Kai Ryssdal: We are now 21 days into 2010. So, how are you doing with your New Year’s resolutions? Are you actually following through? Or have they been tossed on the pile of ignored good intentions? If so, commentator K.C. Cole says you’ve got science on your side.


K.C. COLE: Ever wonder why it’s so hard to keep those New Year’s resolutions? Get off the couch and exercise every day? Drop that $4-a-day latte habit for some home brew? Stop getting into the same stupid social dynamics and start trying more productive tactics? Turn around a business or, for that matter, an economy?

Much of the problem is inertia.

We all know that it takes energy to get started on something, whether it’s propelling yourself out of bed or propelling a rocket to Mars. What we don’t tend to appreciate is how hard it is to stop what you’re already doing.

In fact, it’s relatively easy to blast your way to a distant planet compared to what it takes to slow down your spacecraft once you get there.

The same is true of anything. Slide into second base? Move journalism from print to online? Resist the temptation to pay out huge bonuses?

In terms of energy required, there’s no difference between a start up and a stop down. At bottom, inertia is simply resistance to change. Fighting it is hard, and frequently generates heat.

Of course, massive organizations — and massive economies — have far more inertia than small ones. Why?

Certainly, complexity is part of the equation. The more tangled the web, the harder it is to move one piece without bringing along all the rest.
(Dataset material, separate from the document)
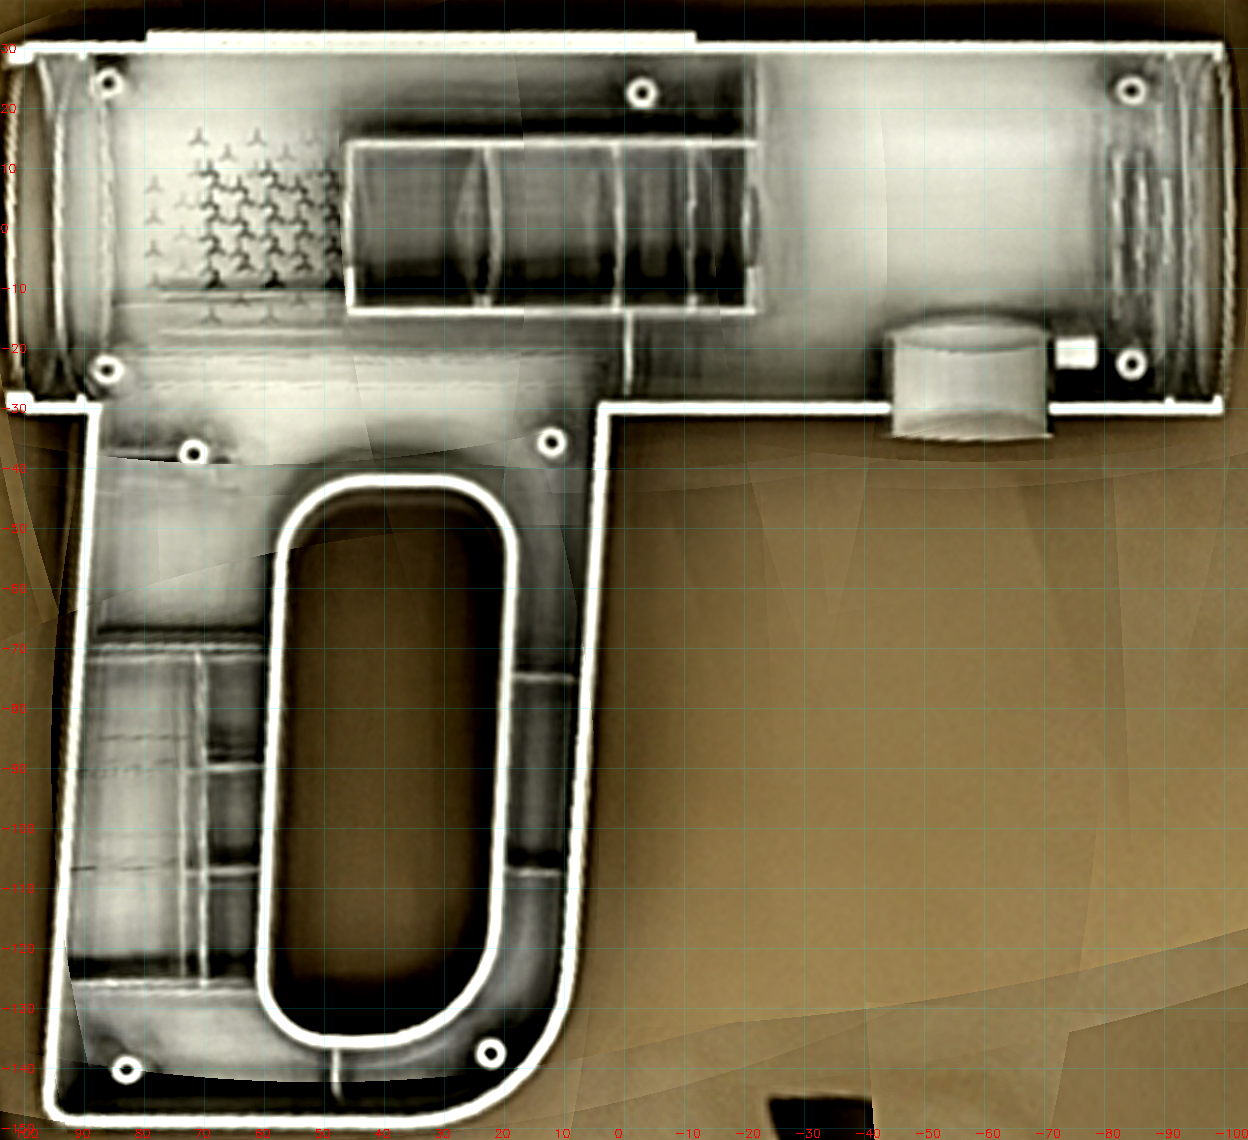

But today, physicists are seeking the source of inertia in a kind of cosmic molasses that pervades what we think of as “empty” space — the so-called “Higgs Field.” If they’re right, evidence for this stuff may well show up in the new particle collider recently revved up in Europe.

Such a discovery wouldn’t make it any easier to change personal habits or national policy. But it’s somehow comforting to know that inertia is built into the stuff of the cosmos itself.

When change is hard, you can always blame the universe.

Ryssdal: K.C. Cole is a professor of journalism at the Annenberg School for Communication and Journalism at the University of Southern California. Her most recent book is called “Something Incredibly Wonderful Happens: Frank Oppenheimer and the World He Made Up.”